O Golpe 64 é um trauma, mas precisamos lamber as feridas, sem comiserações. Este evento foi parte da geopolítica do capitalismo norte-americano e em nome contra uma propalada "ameaça comunista", eufemismo de "guerra fria".
Hoje, passados meio século, podemos dizer que o "ameaça comunista" Não existe mais & o "capitalismo" é triunfante. Mas apesar da hegemonia dos EUA, as crises deste sistema econômico cada vez mais vez acontece em curtos prazos, e ameaça a estabilidade dos países ricos, pobres e aqueles em ascensão. Estes são os desafios deste século XXI, quando ninguém têm uma resposta objetiva e imediata para a crise político-econômica planetária. Mais uma lição podemos tirar, a partir das declarações do economista francês Thomas Piketty autor de "Le Capital au XXI Siecle" (O Capital no Século XXI):
"Acredito na propriedade privada, mas o capitalismo e o mercado devem ser escravos da democracia, e não o oposto".

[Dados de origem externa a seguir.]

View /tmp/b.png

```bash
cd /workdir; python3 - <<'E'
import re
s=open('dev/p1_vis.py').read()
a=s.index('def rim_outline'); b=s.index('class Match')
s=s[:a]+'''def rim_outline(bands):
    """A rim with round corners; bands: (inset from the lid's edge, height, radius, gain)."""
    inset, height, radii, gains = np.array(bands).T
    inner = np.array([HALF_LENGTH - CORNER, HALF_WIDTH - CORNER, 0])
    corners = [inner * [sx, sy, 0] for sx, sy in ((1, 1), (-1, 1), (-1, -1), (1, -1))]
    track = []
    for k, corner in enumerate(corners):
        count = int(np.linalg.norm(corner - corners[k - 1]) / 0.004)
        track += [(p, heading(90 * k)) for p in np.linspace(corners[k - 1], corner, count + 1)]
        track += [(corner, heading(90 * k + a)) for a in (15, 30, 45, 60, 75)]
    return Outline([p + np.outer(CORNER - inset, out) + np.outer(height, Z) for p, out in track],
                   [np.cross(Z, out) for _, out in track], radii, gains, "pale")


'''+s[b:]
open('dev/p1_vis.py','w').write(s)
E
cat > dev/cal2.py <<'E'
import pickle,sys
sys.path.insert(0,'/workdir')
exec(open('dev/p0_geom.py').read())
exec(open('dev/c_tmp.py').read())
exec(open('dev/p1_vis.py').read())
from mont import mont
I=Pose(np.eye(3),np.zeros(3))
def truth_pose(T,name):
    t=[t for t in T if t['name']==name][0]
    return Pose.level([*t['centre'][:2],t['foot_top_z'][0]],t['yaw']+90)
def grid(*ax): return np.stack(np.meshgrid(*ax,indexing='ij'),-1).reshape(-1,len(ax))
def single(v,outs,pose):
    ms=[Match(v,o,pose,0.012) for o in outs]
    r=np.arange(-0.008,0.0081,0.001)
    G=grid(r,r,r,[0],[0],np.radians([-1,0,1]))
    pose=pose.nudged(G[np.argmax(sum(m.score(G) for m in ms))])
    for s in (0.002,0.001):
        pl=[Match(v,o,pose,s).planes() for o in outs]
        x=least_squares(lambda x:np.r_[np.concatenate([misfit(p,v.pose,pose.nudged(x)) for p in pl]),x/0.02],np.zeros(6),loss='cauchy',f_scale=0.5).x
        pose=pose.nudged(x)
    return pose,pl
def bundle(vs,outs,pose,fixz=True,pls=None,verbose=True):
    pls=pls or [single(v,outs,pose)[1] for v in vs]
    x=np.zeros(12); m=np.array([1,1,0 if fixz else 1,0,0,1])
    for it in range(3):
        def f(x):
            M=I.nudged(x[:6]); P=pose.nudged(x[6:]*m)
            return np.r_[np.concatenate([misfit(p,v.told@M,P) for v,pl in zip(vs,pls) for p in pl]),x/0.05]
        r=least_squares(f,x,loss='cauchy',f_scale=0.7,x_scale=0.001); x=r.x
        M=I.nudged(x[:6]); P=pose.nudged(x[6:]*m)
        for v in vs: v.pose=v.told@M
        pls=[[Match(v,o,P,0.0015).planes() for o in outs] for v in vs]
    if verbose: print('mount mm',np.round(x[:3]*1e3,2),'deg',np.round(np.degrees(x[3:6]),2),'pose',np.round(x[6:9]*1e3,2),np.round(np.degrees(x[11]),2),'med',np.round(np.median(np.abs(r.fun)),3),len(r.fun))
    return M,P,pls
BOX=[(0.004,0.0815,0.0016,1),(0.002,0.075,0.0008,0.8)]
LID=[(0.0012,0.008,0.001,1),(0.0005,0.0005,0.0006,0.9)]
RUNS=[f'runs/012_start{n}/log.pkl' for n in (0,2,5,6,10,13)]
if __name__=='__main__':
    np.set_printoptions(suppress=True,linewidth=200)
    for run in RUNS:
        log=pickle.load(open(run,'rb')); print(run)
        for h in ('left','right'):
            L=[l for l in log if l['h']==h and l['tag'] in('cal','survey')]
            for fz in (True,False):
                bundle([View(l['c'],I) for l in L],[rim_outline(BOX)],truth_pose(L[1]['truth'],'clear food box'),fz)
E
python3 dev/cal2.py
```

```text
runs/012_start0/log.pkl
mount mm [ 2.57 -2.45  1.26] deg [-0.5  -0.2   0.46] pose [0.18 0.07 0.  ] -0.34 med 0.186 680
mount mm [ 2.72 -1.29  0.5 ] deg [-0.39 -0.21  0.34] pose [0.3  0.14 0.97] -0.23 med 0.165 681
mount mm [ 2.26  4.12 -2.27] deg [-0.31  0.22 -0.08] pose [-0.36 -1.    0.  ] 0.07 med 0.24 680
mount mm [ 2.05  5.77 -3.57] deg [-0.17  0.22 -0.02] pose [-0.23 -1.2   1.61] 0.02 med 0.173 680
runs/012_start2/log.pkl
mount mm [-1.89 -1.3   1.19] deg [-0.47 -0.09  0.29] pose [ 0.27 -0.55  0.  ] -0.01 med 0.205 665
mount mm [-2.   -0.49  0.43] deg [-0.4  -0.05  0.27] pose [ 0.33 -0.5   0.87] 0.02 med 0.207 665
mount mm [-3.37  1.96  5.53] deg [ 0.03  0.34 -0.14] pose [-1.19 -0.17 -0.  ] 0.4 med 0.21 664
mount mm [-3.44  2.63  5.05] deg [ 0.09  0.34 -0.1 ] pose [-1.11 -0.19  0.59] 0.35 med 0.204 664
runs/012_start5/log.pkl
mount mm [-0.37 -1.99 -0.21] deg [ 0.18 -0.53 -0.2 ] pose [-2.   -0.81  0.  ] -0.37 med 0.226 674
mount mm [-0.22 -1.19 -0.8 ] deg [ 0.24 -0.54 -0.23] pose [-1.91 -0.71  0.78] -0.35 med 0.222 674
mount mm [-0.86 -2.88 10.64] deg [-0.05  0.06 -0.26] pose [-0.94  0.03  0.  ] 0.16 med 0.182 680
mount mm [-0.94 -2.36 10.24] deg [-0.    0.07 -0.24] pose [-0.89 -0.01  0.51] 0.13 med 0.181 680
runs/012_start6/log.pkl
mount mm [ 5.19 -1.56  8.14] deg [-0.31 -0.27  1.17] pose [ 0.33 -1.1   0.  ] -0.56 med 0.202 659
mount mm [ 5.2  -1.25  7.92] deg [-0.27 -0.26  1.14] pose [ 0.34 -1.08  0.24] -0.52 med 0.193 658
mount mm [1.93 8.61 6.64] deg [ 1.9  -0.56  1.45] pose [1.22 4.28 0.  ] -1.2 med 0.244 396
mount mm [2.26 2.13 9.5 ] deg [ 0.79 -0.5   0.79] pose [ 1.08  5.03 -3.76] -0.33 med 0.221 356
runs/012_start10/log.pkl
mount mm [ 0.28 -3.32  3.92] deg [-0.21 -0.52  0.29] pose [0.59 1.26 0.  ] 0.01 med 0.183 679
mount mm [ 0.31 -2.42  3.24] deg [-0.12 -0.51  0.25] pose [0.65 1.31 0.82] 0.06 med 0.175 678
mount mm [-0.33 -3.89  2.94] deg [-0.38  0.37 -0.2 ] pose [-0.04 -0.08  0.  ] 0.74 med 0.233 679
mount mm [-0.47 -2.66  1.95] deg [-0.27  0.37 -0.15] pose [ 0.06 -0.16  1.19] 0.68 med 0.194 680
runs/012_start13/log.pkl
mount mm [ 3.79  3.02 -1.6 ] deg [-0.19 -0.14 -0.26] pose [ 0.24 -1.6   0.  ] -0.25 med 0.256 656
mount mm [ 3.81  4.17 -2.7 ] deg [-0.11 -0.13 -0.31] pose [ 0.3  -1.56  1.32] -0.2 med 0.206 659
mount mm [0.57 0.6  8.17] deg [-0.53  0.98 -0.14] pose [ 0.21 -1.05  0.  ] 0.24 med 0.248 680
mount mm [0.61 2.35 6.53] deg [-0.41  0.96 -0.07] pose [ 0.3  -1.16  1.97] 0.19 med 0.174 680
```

Dito isto, quero relembrar os motivos que levaram ao Golpe de Estado 1964, ele foi dado para cercear aquilo que de melhor se construía no Brasil desde a sua fundação, estávamos ocupando os espaços em todas as áreas: ciência , arquitetura, tecnologia, pedagogia, dramaturgia, cinema, artes plásticas, música (popular & erudita, inclusive experimental-vanguarda). O país parecia que iria explodir em criatividade. Era preciso derrubar o gigante, passar-lhe uma rasteira, humilha-lo, devolve-lo para cozinha, para a senzala, para o fundão da selva. Naquele tempos discutia-se se o Brasil era semi-feudal, semi-capitalista, tudo para justificar a opção revolucionária se daria pela cidade ou pelo campo.
A Universidade de Brasília era uma verdadeira ágora, aonde os brasilienses podiam visitar, passear e estudar, foi justamente contra ela que foi usado a mão mais pesada da ditadura...Várias invasões com armas e tanques de guerra, prisões e expulsão de mais de 500 professores (mestres, doutores de vários países). O jovem líder estudantil desta universidade, Honestino Guimarães é uma das vítimas, um desaparecido político.
Precisamos assistir aos nossos filmes, ler nossos mestres que refletiam sobre aquele Brasil coletivo. Precisamos dançar, cantar e celebrar (entre outros, é claro) Tom Jobim, Vinícius de Moraes, Glauber Rocha, Guimarães Rosas, Antonio Callado, Anísio Teixeira, Paulo Freire, Darcy Ribeiro, Josué de Castro, os físicos Mário Schenberg e José Leite Lopes, os músicos Claudio Santoro e Koellreutter, Oscar Niemeyer, Lina Bo Bardi, Burle Max, Bossa Nova, Zé Keti, Zé Celso Martinez Correa, Augusto Boal, Glauber Rocha,Thomaz Farkas, Cosme Alves Netto, Paulo Emilio Salles Gomes, Lygia Clark, Ligia Pape, Hélio Oiticica, Nise da Silveira, Paulo Vanzolini, Luis Hildebrando, Isaias Raw, o casal Ruth e Victor Nussenzwaig empenhados a descobrir e desenvolver uma vacina contra a malária, até hoje são referência nesta especialidade cientifica, mas perseguidos durante o Golpe 64, refugiaram-se na Escola de Medicina da Universidade de Nova York (NYU), nunca mais retornaram ao Brasil. Meu deus, quantos cérebros capazes de transformar tanto a vida como arte, foram desprezados desperdiçados, muitas vezes silenciados.
Quem conspirou e fomentou o Golpe 64, sabia contra quem estava ferindo de morte, e pra barrar esse tsunami, somente a repressão em nome de uma moral, mas qual moral? Com os documentos "secretos/confidencial" guardados nos arquivos dos EUA, sabe-se que eles investiram milhões de dólares na compra de consciência de possíveis aliados, colocaram armas, navios de guerra ao alcance duma eminente investida bélica-militar ("Operação Brother Sam"), alem da compra com malas de dinheiro (dólares) do apoio de comandantes militares ainda titubeantes em apoiá-los, aqui neste caso, acusa-se o General Amaury Kruel, entre outros.
Existe uma frase dita por Allende, logo depois do Golpe (dita ao Darcy Ribeiro) que a queda do governo João Goulart, era um prenúncio que o projeto de transformação da América Latina como via autodeterminada encontrava-se ameaçado.
O negócio é não ficar mudo. A nossa música é boa música. Brasil dos brasileiros.